Extensive simulations explore the impact of mobility (varying D_TR), receiver type, molecular budget, and imperfect CSI. Key findings include: (1) SBRSK’s BER is virtually unaffected by mobility‑induced distance fluctuations; (2) OOK’s performance is highly sensitive to CSI errors; (3) the weighted‑combiner decoder for MAxRSK adapts gracefully to partial CSI, offering a trade‑off between complexity and robustness; (4) the optimal number of molecules per symbol for SBRSK depends on the receiver’s absorption efficiency, with absorbing receivers benefiting more from higher concentrations.

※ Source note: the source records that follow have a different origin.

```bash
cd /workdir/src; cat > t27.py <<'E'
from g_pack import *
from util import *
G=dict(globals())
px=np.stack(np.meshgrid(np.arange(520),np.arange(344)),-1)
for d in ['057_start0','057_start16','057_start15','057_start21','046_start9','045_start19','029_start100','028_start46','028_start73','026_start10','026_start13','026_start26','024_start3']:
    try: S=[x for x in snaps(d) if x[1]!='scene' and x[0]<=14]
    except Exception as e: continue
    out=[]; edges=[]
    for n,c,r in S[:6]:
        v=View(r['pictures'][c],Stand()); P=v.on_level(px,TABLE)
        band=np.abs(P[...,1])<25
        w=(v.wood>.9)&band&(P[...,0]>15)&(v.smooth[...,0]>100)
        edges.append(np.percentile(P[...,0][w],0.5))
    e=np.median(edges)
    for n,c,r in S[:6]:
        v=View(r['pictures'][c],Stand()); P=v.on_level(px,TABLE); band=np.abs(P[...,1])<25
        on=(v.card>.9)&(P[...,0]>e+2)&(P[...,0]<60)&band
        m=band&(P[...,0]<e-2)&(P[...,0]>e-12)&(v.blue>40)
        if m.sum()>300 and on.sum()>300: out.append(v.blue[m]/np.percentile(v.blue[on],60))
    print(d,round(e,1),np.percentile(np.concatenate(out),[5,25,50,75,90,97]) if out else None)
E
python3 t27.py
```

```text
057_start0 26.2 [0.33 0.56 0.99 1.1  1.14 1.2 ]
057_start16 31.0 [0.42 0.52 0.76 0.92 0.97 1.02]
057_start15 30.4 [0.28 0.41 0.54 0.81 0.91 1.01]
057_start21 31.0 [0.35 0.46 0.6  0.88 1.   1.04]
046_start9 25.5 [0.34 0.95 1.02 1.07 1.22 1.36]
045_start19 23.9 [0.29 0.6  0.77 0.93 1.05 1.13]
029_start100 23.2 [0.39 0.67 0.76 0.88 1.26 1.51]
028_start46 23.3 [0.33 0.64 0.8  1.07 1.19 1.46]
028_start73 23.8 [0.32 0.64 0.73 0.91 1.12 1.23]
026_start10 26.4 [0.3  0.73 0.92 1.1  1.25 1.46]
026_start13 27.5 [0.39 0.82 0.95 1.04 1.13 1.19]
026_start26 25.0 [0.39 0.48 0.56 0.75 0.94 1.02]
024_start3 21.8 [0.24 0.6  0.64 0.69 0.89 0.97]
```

In summary, the paper makes the following contributions: (i) a general MAxCM framework that unifies OOK, CSK, and RSK as special cases; (ii) ML detection strategies for both exact and partial CI scenarios; (iii) a channel‑independent ratio‑based subclass (MAxRSK) with analytical BER and design constraints; (iv) concrete binary and higher‑order constellations (SBRSK, SMAxRSK) that outperform OOK in dynamic environments; and (v) comprehensive performance evaluation that highlights the practical advantages of multi‑axis concentration modulation for future bio‑nano networks such as the Internet of Bio‑Nano Things.